A prescription for sanity
All the clamor over our soaring health costs runs the risk of producing a dangerously wrong prescription. An aging population of baby boomers will begin to retire at the end of this decade. By 2050, Medicare and Medicaid alone could eat up 21 percent of gross domestic product. Drug companies are caught in the headlights because prices are relatively high and the companies are very profitable. Case closed? Not at all. The tendency to demonize the drug companies badly confuses just what's going on in our society.
In an important article in the New Yorker , Malcolm Gladwell identifies the primary push behind the 9.1 percent increase in drug spending: While just 3 percent was due to price increases, the rest was largely the result of increased usage.
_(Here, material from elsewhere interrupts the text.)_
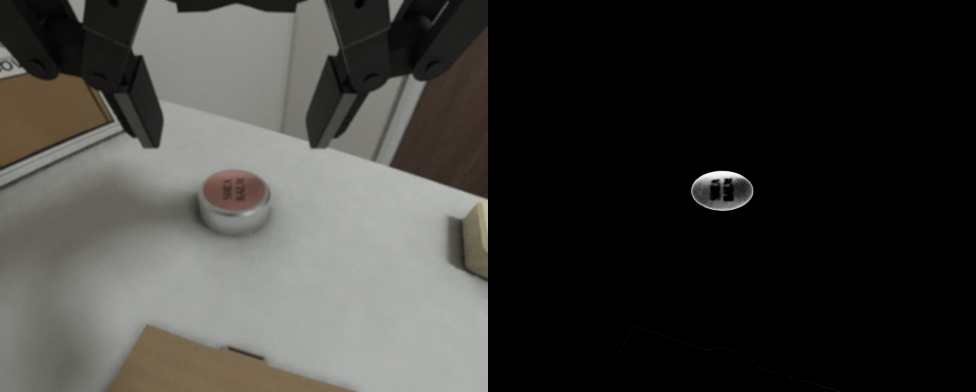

Volume is up because we are aggressively treating diseases like AIDS and asthma. But that's a net benefit. There's a lot of research showing that newer drugs are not only better for patients but, despite their price, cost us less in the long run. Susan Horn, having studied 2,500 patients from six HMO s in 1996, concluded that when we limit access to medication, patients fall back on emergency rooms and hospitals, which cost society more.
In contrast to drug costs, all but 1 percent of the 9 percent increase in hospital expenditures last year was driven by inflation. Yes, but what about those prices? It's true that we pay more for brand-name drugs that are under patent protections--but we pay less for generic drugs. Our generics are among the cheapest in the world, and more of our brand-name drugs are coming off patent every year.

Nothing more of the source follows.